The next two years were a landslide of specialist appointments, blood draws, tests. She was evaluated by an endocrinologist, neurologist, developmental pediatrician, audiologist, optometrist. She had a bone-age X-ray; blood tests for celiac disease, growth hormone levels, carnitine, a chromosome analysis, a microarray.
The results were always the same. Every health test was normal; she was healthy. But every developmental assessment was concerning. She was delayed in gross and fine motor, delayed in expressive speech, delayed cognitively. Her muscle tone was low. Her pinkie fingers were slightly bent (clinodactyly). She was diagnosed at 18 months with apraxia of speech (a disorder specialists say shouldn’t be diagnosed until 3 years old, but Evelyn presented so obviously and so early it was clear).
Finally at 19 months Evelyn had a brain MRI, and was diagnosed with Dandy-Walker Variant based on a very small cerebellum and a fluid filled pouch at the back of her brain where her cerebellum should have been.
But I'm a researcher, and it wasn't long before I knew Dandy-Walker Variant is a sort of throwaway diagnosis that doesn’t tell you anything. Dandy-Walker is a syndrome with pretty clear criteria for diagnosis, but the Variant designation is out-of-date and used whenever the cerebellum is affected and doctors don’t know why.
I knew that wasn’t it. There was more to her story.

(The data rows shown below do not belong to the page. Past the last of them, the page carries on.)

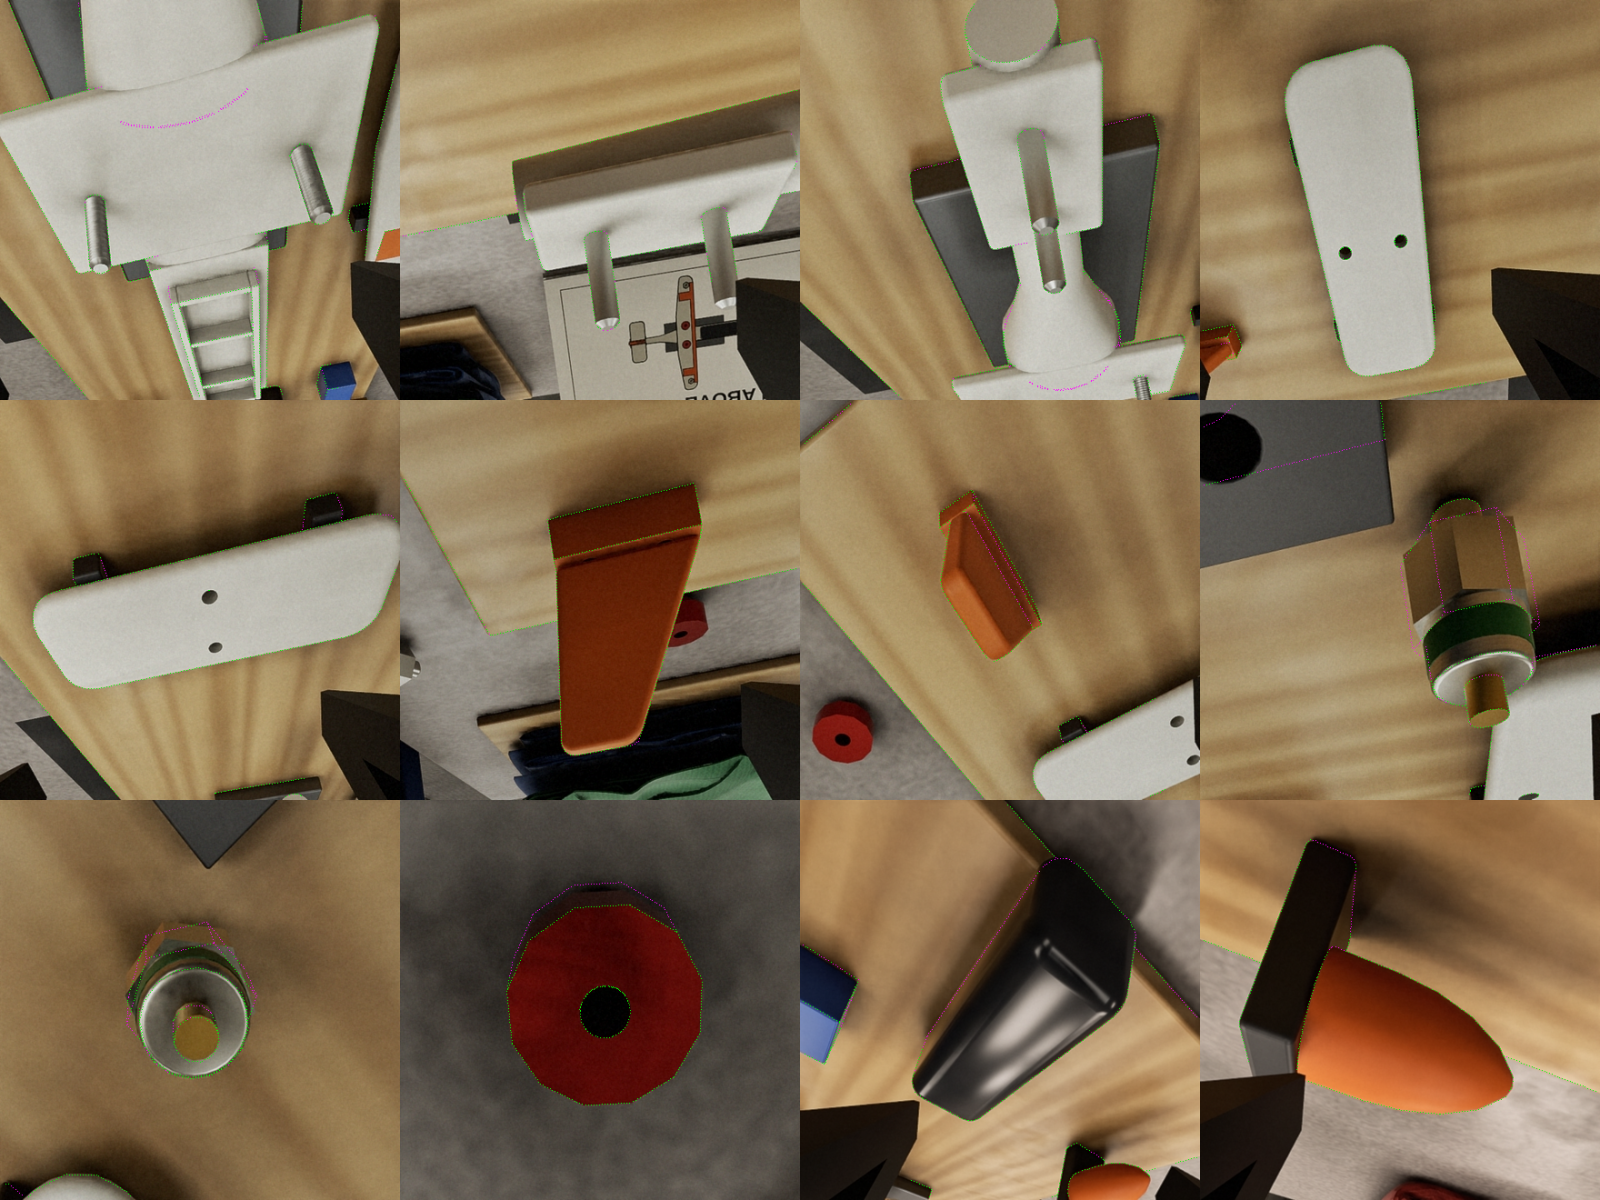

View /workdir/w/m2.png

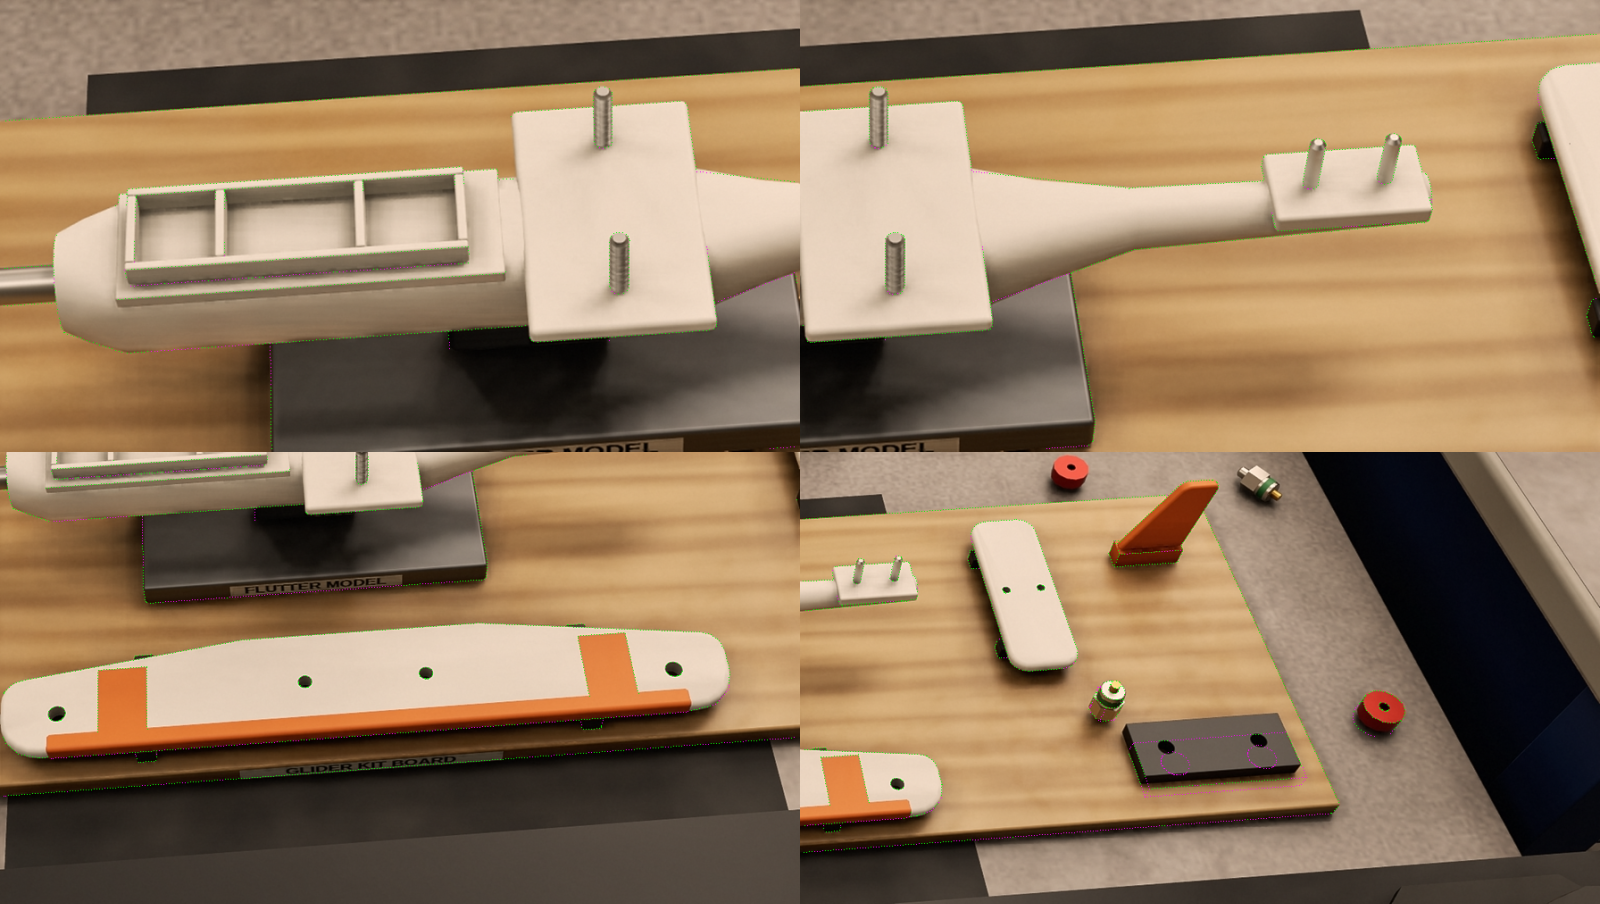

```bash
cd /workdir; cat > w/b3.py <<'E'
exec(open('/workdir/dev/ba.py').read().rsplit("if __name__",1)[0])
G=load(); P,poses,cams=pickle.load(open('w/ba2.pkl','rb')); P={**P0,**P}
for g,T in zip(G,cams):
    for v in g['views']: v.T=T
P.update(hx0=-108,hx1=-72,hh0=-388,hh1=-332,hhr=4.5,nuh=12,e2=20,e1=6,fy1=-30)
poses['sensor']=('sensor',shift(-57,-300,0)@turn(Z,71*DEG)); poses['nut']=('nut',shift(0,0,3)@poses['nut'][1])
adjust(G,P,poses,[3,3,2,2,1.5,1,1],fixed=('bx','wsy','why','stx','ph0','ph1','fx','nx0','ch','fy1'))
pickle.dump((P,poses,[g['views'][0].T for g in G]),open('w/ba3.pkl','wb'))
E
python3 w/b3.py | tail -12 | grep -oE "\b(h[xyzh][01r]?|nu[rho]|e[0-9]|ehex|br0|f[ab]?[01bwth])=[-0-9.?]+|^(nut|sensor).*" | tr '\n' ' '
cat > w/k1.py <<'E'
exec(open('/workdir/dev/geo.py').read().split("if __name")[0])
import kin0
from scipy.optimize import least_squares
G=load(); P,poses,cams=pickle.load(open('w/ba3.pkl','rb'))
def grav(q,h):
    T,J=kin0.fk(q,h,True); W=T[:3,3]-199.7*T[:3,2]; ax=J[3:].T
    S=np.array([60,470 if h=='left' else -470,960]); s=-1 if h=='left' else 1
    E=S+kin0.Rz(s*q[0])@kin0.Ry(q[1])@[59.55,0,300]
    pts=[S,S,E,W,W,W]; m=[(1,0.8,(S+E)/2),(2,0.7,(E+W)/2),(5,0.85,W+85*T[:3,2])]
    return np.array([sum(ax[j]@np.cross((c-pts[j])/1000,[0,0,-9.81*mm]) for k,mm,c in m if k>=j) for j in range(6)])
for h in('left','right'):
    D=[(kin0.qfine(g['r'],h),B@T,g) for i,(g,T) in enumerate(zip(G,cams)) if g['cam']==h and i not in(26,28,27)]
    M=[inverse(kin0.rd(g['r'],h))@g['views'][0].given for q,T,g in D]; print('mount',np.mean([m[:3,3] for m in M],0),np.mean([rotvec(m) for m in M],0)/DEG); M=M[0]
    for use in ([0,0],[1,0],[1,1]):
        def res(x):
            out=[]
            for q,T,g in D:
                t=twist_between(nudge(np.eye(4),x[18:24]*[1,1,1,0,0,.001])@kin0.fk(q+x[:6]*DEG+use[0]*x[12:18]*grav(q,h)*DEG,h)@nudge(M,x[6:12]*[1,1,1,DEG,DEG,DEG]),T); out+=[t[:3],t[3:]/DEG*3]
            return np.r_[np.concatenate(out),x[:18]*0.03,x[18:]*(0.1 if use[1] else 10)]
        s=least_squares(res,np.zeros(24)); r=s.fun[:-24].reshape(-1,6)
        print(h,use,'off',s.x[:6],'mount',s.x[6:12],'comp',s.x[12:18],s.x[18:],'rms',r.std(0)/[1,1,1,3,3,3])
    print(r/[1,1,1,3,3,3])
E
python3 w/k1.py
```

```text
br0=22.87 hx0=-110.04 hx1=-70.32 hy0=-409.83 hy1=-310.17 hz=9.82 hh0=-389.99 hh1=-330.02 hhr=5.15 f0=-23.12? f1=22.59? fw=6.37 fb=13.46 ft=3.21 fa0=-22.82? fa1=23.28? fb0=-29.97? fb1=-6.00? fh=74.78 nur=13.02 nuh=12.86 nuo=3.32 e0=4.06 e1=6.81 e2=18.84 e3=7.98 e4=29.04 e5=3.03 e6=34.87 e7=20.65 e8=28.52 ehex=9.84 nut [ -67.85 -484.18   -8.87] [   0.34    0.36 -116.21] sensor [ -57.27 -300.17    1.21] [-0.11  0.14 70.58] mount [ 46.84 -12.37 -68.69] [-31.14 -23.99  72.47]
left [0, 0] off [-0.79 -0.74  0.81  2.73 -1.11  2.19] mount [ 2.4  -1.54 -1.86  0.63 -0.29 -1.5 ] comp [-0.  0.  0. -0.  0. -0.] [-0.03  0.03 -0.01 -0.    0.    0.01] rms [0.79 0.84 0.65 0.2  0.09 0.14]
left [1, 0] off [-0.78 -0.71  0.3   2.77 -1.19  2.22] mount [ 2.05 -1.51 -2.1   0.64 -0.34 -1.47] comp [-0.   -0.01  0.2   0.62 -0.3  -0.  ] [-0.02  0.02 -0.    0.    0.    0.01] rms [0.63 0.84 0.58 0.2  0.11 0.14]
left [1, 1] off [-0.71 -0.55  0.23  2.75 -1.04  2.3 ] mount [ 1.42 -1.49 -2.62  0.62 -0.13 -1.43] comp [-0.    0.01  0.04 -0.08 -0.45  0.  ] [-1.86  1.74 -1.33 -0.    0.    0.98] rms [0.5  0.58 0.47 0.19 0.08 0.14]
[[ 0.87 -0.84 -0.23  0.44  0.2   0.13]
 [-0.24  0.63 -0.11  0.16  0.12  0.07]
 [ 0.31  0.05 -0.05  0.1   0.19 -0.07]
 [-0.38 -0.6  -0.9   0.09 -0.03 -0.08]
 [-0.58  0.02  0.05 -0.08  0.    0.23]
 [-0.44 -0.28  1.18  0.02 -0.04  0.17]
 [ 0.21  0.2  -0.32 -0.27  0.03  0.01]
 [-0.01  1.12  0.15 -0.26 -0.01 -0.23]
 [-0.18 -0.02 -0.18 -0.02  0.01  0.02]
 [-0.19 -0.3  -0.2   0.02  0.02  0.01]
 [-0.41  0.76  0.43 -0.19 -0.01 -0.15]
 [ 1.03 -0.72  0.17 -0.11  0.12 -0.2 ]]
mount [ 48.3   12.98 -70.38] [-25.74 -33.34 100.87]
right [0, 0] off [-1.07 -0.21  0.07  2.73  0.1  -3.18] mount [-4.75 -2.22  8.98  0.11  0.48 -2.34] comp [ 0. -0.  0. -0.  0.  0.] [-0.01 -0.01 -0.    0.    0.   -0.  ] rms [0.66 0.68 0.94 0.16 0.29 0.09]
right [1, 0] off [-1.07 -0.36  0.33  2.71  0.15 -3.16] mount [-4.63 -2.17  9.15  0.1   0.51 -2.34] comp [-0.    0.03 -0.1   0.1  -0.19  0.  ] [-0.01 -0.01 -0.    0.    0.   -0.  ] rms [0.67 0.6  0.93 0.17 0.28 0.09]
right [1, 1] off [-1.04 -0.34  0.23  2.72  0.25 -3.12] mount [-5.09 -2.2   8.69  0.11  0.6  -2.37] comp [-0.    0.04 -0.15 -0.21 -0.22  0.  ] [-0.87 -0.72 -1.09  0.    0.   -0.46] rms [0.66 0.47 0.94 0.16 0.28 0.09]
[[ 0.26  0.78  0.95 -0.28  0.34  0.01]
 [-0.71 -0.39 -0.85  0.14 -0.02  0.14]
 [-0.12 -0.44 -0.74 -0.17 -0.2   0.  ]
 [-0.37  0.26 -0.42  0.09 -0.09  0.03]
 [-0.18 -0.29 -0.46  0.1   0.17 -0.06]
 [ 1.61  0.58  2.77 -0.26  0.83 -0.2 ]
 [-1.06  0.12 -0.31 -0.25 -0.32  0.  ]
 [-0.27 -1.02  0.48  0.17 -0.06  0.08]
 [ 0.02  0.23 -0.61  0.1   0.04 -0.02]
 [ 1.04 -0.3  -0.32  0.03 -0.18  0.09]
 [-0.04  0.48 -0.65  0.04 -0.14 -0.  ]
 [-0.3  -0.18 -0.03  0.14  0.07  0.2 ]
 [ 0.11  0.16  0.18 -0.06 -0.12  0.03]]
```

Armed with the Dandy-Walker diagnosis, her geneticist was able to present the case to insurance to cover a brain malformation genetic panel, but after waiting for results for weeks, it only showed a few variants of unknown significance.
He said we could just take a wait-and-see approach (wait, I guess, to see if she had other symptoms that would indicate a differential diagnosis).
Or. We could do Whole Exome Sequencing. It's kind of the grandfather of genetic tests, testing the most genes at once for a standard commercially available genetic test.
He said we probably wouldn’t find anything. But we might.
We had blood drawn from me, my husband and Evelyn in October 2016. Then we waited.
Three months later, the results were conclusive: One faulty allele from me, and one from her father, and bam: Evelyn has POLG-related mitochondrial depletion syndrome. An energy production disease. Typically fatal in childhood.
I hate this journey-to-diagnosis story because it makes her life about this one moment. But really, her story has just begun. Evelyn is defying mito, and I can’t wait to see what comes next.